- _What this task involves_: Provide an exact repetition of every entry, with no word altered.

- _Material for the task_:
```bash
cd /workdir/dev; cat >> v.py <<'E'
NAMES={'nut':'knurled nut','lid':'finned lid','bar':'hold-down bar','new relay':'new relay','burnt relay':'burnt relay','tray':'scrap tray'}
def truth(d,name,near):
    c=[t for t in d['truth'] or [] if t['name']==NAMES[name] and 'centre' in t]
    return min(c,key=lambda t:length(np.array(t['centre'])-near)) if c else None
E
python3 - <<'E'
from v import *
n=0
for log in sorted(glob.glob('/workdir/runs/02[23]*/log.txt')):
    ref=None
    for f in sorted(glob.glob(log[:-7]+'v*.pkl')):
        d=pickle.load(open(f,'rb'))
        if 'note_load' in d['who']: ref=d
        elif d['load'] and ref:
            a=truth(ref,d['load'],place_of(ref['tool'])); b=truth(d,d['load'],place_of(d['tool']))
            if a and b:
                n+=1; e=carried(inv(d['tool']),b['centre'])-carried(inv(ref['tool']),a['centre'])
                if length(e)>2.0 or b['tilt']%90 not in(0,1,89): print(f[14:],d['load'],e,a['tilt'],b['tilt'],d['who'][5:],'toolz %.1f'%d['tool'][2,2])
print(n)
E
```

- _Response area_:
```bash
cd /workdir/dev; cat >> v.py <<'E'
NAMES={'nut':'knurled nut','lid':'finned lid','bar':'hold-down bar','new relay':'new relay','burnt relay':'burnt relay','tray':'scrap tray'}
def truth(d,name,near):
    c=[t for t in d['truth'] or [] if t['name']==NAMES[name] and 'centre' in t]
    return min(c,key=lambda t:length(np.array(t['centre'])-near)) if c else None
E
python3 - <<'E'
from v import *
n=0
for log in sorted(glob.glob('/workdir/runs/02[23]*/log.txt')):
    ref=None
    for f in sorted(glob.glob(log[:-7]+'v*.pkl')):
        d=pickle.load(open(f,'rb'))
        if 'note_load' in d['who']: ref=d
        elif d['load'] and ref:
            a=truth(ref,d['load'],place_of(ref['tool'])); b=truth(d,d['load'],place_of(d['tool']))
            if a and b:
                n+=1; e=carried(inv(d['tool']),b['centre'])-carried(inv(ref['tool']),a['centre'])
                if length(e)>2.0 or b['tilt']%90 not in(0,1,89): print(f[14:],d['load'],e,a['tilt'],b['tilt'],d['who'][5:],'toolz %.1f'%d['tool'][2,2])
print(n)
E
```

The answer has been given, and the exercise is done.